Science Without Borders

Not long ago, the world awoke to the news that BioNtech, the German bio-tech company, has developed a successful COVID-19 vaccine. The owners, Uğur Şahin and Özlem Türeci, are proud “Prussian Turks,” or German citizens of Turkish descent. Both are the children of Turkish migrants, according to the Guardian. It’s unclear if the pair’s parents came through the official German guest worker program, which brought hundreds of thousands of Turkish citizens to Germany to work in various industries. The program was supposed to be temporary, but many guest workers stayed on.
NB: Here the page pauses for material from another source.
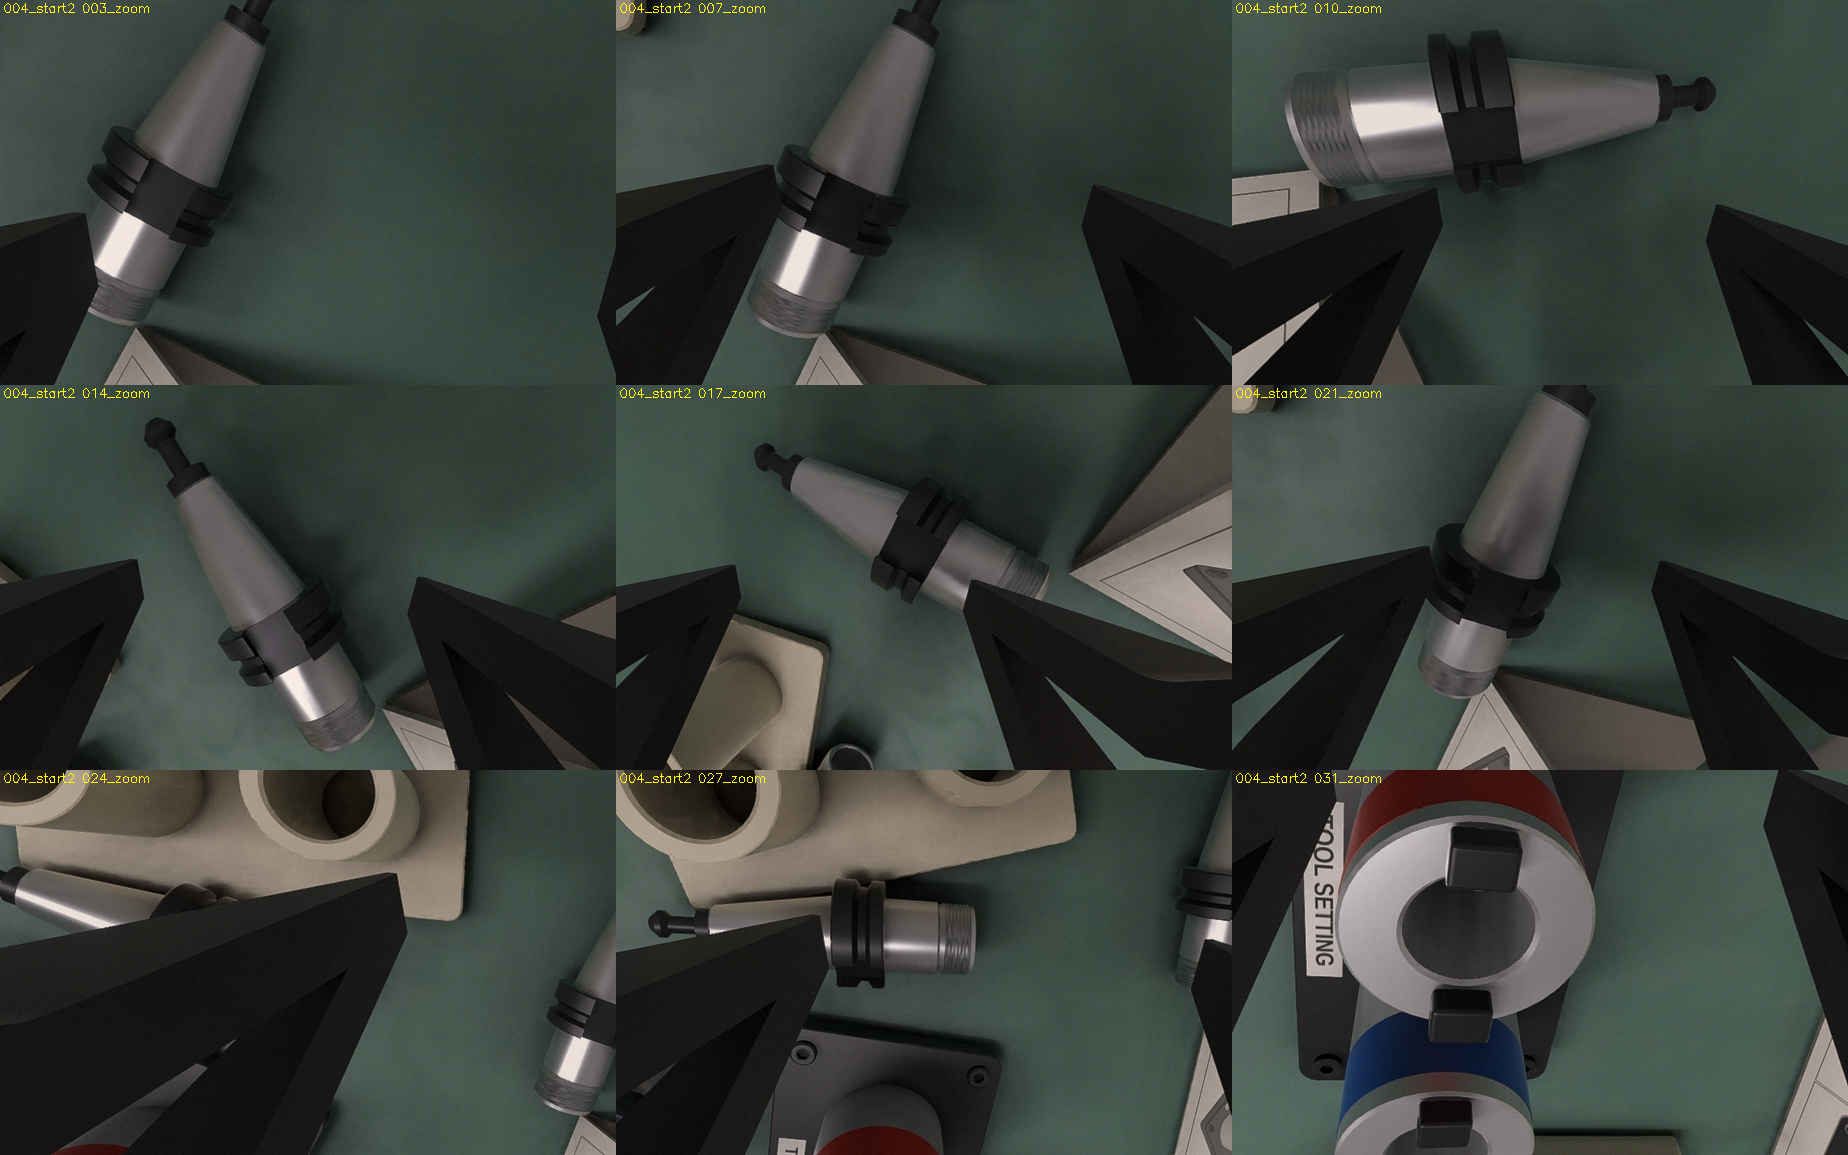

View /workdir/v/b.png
Citizenship and Nationalism in Germany

Until 1999, however, German nationality law locked Turkish immigrants out of German citizenship. German law rejected the idea of Germany as a nation of immigration. In 1999, legal reforms offered a pathway to naturalization for immigrants who could establish they could integrate into German society. Children born in Germany to long term residents automatically became German citizens until they turned 23, when they must opt for German citizenship. The children of Turkish immigrants do not have the right to dual citizenship, forcing them to choose, and loss of their German passports was automatic. As a result, almost 50,000 German Turks lost their German nationality when they turned 23. The question of national identity in Germany continues to be fraught, particularly today with the resurgence of the German far right.

Science Abhors Borders

Unlike politics, science abhors borders, so the best science is usually the result of international cooperation. Viruses don’t care about nationalism or borders. This was just as true in 1918, according to John Barry’s excellent book on the flu pandemic, which required perhaps unprecedented international cooperation between doctors and scientists.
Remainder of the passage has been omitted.